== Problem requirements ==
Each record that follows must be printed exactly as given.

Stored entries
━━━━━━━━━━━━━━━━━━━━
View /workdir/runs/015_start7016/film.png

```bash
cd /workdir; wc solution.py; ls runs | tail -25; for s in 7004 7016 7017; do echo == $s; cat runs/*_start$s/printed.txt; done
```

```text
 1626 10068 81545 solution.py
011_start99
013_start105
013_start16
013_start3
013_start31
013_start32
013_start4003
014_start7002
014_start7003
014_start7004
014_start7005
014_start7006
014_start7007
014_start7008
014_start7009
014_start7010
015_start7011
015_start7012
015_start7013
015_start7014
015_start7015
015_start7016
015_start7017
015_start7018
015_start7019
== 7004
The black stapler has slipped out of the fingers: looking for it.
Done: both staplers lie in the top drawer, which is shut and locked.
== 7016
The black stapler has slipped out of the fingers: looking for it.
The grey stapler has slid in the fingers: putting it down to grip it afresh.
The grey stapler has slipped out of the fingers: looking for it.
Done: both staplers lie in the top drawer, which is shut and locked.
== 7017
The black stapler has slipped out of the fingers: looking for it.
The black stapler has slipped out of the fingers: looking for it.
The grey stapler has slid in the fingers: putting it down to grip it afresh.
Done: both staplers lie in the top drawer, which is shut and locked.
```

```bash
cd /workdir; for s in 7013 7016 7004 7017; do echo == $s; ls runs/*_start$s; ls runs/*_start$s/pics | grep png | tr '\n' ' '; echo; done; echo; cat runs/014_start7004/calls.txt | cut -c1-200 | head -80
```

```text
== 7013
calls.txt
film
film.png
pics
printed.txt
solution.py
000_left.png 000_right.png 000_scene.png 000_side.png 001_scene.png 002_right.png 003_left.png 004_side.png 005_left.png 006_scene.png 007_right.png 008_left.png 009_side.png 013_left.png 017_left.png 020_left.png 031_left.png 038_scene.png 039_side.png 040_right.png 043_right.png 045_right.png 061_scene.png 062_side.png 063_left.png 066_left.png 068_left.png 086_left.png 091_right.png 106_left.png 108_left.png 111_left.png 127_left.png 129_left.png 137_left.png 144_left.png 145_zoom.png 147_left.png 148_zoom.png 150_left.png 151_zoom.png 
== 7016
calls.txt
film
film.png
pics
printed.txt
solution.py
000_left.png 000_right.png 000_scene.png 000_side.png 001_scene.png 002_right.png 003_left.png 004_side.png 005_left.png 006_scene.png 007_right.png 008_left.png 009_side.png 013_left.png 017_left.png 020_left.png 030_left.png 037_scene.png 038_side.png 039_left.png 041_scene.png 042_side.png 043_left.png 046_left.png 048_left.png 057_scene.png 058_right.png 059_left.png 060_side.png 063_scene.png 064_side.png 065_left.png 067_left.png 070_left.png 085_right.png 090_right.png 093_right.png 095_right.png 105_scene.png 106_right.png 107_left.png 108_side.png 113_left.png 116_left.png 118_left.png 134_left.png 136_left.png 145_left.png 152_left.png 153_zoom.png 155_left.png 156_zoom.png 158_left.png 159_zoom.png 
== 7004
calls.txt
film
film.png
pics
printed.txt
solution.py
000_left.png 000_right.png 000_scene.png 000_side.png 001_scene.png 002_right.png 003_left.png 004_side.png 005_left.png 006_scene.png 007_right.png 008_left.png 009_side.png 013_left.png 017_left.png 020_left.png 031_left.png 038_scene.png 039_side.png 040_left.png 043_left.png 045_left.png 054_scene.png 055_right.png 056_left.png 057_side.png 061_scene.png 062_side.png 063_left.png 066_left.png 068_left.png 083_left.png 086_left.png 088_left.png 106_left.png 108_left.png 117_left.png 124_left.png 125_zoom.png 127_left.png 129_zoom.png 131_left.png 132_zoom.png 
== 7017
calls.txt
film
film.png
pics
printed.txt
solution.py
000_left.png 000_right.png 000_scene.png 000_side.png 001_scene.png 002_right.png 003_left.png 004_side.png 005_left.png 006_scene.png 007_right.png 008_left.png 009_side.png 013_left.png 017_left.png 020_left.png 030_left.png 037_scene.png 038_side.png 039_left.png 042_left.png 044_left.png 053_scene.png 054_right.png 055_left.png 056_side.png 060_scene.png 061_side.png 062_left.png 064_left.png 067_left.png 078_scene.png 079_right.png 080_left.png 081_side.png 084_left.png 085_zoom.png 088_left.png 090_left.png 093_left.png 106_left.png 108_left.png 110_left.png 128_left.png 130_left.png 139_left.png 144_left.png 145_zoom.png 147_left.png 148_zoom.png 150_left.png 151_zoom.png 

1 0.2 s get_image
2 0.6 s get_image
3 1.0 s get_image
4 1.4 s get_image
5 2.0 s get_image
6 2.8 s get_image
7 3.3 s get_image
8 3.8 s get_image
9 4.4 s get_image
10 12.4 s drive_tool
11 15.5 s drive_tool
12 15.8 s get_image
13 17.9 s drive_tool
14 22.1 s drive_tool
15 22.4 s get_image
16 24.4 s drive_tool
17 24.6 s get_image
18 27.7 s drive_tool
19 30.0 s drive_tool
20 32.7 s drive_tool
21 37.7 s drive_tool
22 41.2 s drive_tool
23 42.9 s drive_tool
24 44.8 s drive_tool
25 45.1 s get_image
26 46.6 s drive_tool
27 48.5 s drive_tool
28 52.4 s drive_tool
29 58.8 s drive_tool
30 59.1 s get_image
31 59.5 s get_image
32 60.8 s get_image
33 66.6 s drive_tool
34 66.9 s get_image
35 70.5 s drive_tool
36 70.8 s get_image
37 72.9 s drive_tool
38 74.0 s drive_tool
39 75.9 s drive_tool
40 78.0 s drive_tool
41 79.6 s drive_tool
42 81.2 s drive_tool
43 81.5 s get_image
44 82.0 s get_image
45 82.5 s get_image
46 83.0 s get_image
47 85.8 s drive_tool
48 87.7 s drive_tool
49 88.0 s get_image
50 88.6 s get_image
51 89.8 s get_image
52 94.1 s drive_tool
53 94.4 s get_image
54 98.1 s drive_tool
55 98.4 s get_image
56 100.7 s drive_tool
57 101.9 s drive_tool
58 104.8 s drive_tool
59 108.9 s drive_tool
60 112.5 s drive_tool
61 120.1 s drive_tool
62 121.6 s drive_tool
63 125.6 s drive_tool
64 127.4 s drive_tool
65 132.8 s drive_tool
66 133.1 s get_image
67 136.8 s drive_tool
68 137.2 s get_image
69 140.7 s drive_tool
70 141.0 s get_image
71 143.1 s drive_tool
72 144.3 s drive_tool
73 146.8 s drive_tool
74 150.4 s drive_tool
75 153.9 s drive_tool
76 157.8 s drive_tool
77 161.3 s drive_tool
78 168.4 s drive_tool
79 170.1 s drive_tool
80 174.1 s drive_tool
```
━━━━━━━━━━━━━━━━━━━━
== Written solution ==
View /workdir/runs/015_start7016/film.png

```bash
cd /workdir; wc solution.py; ls runs | tail -25; for s in 7004 7016 7017; do echo == $s; cat runs/*_start$s/printed.txt; done
```

```text
 1626 10068 81545 solution.py
011_start99
013_start105
013_start16
013_start3
013_start31
013_start32
013_start4003
014_start7002
014_start7003
014_start7004
014_start7005
014_start7006
014_start7007
014_start7008
014_start7009
014_start7010
015_start7011
015_start7012
015_start7013
015_start7014
015_start7015
015_start7016
015_start7017
015_start7018
015_start7019
== 7004
The black stapler has slipped out of the fingers: looking for it.
Done: both staplers lie in the top drawer, which is shut and locked.
== 7016
The black stapler has slipped out of the fingers: looking for it.
The grey stapler has slid in the fingers: putting it down to grip it afresh.
The grey stapler has slipped out of the fingers: looking for it.
Done: both staplers lie in the top drawer, which is shut and locked.
== 7017
The black stapler has slipped out of the fingers: looking for it.
The black stapler has slipped out of the fingers: looking for it.
The grey stapler has slid in the fingers: putting it down to grip it afresh.
Done: both staplers lie in the top drawer, which is shut and locked.
```

```bash
cd /workdir; for s in 7013 7016 7004 7017; do echo == $s; ls runs/*_start$s; ls runs/*_start$s/pics | grep png | tr '\n' ' '; echo; done; echo; cat runs/014_start7004/calls.txt | cut -c1-200 | head -80
```

```text
== 7013
calls.txt
film
film.png
pics
printed.txt
solution.py
000_left.png 000_right.png 000_scene.png 000_side.png 001_scene.png 002_right.png 003_left.png 004_side.png 005_left.png 006_scene.png 007_right.png 008_left.png 009_side.png 013_left.png 017_left.png 020_left.png 031_left.png 038_scene.png 039_side.png 040_right.png 043_right.png 045_right.png 061_scene.png 062_side.png 063_left.png 066_left.png 068_left.png 086_left.png 091_right.png 106_left.png 108_left.png 111_left.png 127_left.png 129_left.png 137_left.png 144_left.png 145_zoom.png 147_left.png 148_zoom.png 150_left.png 151_zoom.png 
== 7016
calls.txt
film
film.png
pics
printed.txt
solution.py
000_left.png 000_right.png 000_scene.png 000_side.png 001_scene.png 002_right.png 003_left.png 004_side.png 005_left.png 006_scene.png 007_right.png 008_left.png 009_side.png 013_left.png 017_left.png 020_left.png 030_left.png 037_scene.png 038_side.png 039_left.png 041_scene.png 042_side.png 043_left.png 046_left.png 048_left.png 057_scene.png 058_right.png 059_left.png 060_side.png 063_scene.png 064_side.png 065_left.png 067_left.png 070_left.png 085_right.png 090_right.png 093_right.png 095_right.png 105_scene.png 106_right.png 107_left.png 108_side.png 113_left.png 116_left.png 118_left.png 134_left.png 136_left.png 145_left.png 152_left.png 153_zoom.png 155_left.png 156_zoom.png 158_left.png 159_zoom.png 
== 7004
calls.txt
film
film.png
pics
printed.txt
solution.py
000_left.png 000_right.png 000_scene.png 000_side.png 001_scene.png 002_right.png 003_left.png 004_side.png 005_left.png 006_scene.png 007_right.png 008_left.png 009_side.png 013_left.png 017_left.png 020_left.png 031_left.png 038_scene.png 039_side.png 040_left.png 043_left.png 045_left.png 054_scene.png 055_right.png 056_left.png 057_side.png 061_scene.png 062_side.png 063_left.png 066_left.png 068_left.png 083_left.png 086_left.png 088_left.png 106_left.png 108_left.png 117_left.png 124_left.png 125_zoom.png 127_left.png 129_zoom.png 131_left.png 132_zoom.png 
== 7017
calls.txt
film
film.png
pics
printed.txt
solution.py
000_left.png 000_right.png 000_scene.png 000_side.png 001_scene.png 002_right.png 003_left.png 004_side.png 005_left.png 006_scene.png 007_right.png 008_left.png 009_side.png 013_left.png 017_left.png 020_left.png 030_left.png 037_scene.png 038_side.png 039_left.png 042_left.png 044_left.png 053_scene.png 054_right.png 055_left.png 056_side.png 060_scene.png 061_side.png 062_left.png 064_left.png 067_left.png 078_scene.png 079_right.png 080_left.png 081_side.png 084_left.png 085_zoom.png 088_left.png 090_left.png 093_left.png 106_left.png 108_left.png 110_left.png 128_left.png 130_left.png 139_left.png 144_left.png 145_zoom.png 147_left.png 148_zoom.png 150_left.png 151_zoom.png 

1 0.2 s get_image
2 0.6 s get_image
3 1.0 s get_image
4 1.4 s get_image
5 2.0 s get_image
6 2.8 s get_image
7 3.3 s get_image
8 3.8 s get_image
9 4.4 s get_image
10 12.4 s drive_tool
11 15.5 s drive_tool
12 15.8 s get_image
13 17.9 s drive_tool
14 22.1 s drive_tool
15 22.4 s get_image
16 24.4 s drive_tool
17 24.6 s get_image
18 27.7 s drive_tool
19 30.0 s drive_tool
20 32.7 s drive_tool
21 37.7 s drive_tool
22 41.2 s drive_tool
23 42.9 s drive_tool
24 44.8 s drive_tool
25 45.1 s get_image
26 46.6 s drive_tool
27 48.5 s drive_tool
28 52.4 s drive_tool
29 58.8 s drive_tool
30 59.1 s get_image
31 59.5 s get_image
32 60.8 s get_image
33 66.6 s drive_tool
34 66.9 s get_image
35 70.5 s drive_tool
36 70.8 s get_image
37 72.9 s drive_tool
38 74.0 s drive_tool
39 75.9 s drive_tool
40 78.0 s drive_tool
41 79.6 s drive_tool
42 81.2 s drive_tool
43 81.5 s get_image
44 82.0 s get_image
45 82.5 s get_image
46 83.0 s get_image
47 85.8 s drive_tool
48 87.7 s drive_tool
49 88.0 s get_image
50 88.6 s get_image
51 89.8 s get_image
52 94.1 s drive_tool
53 94.4 s get_image
54 98.1 s drive_tool
55 98.4 s get_image
56 100.7 s drive_tool
57 101.9 s drive_tool
58 104.8 s drive_tool
59 108.9 s drive_tool
60 112.5 s drive_tool
61 120.1 s drive_tool
62 121.6 s drive_tool
63 125.6 s drive_tool
64 127.4 s drive_tool
65 132.8 s drive_tool
66 133.1 s get_image
67 136.8 s drive_tool
68 137.2 s get_image
69 140.7 s drive_tool
70 141.0 s get_image
71 143.1 s drive_tool
72 144.3 s drive_tool
73 146.8 s drive_tool
74 150.4 s drive_tool
75 153.9 s drive_tool
76 157.8 s drive_tool
77 161.3 s drive_tool
78 168.4 s drive_tool
79 170.1 s drive_tool
80 174.1 s drive_tool
```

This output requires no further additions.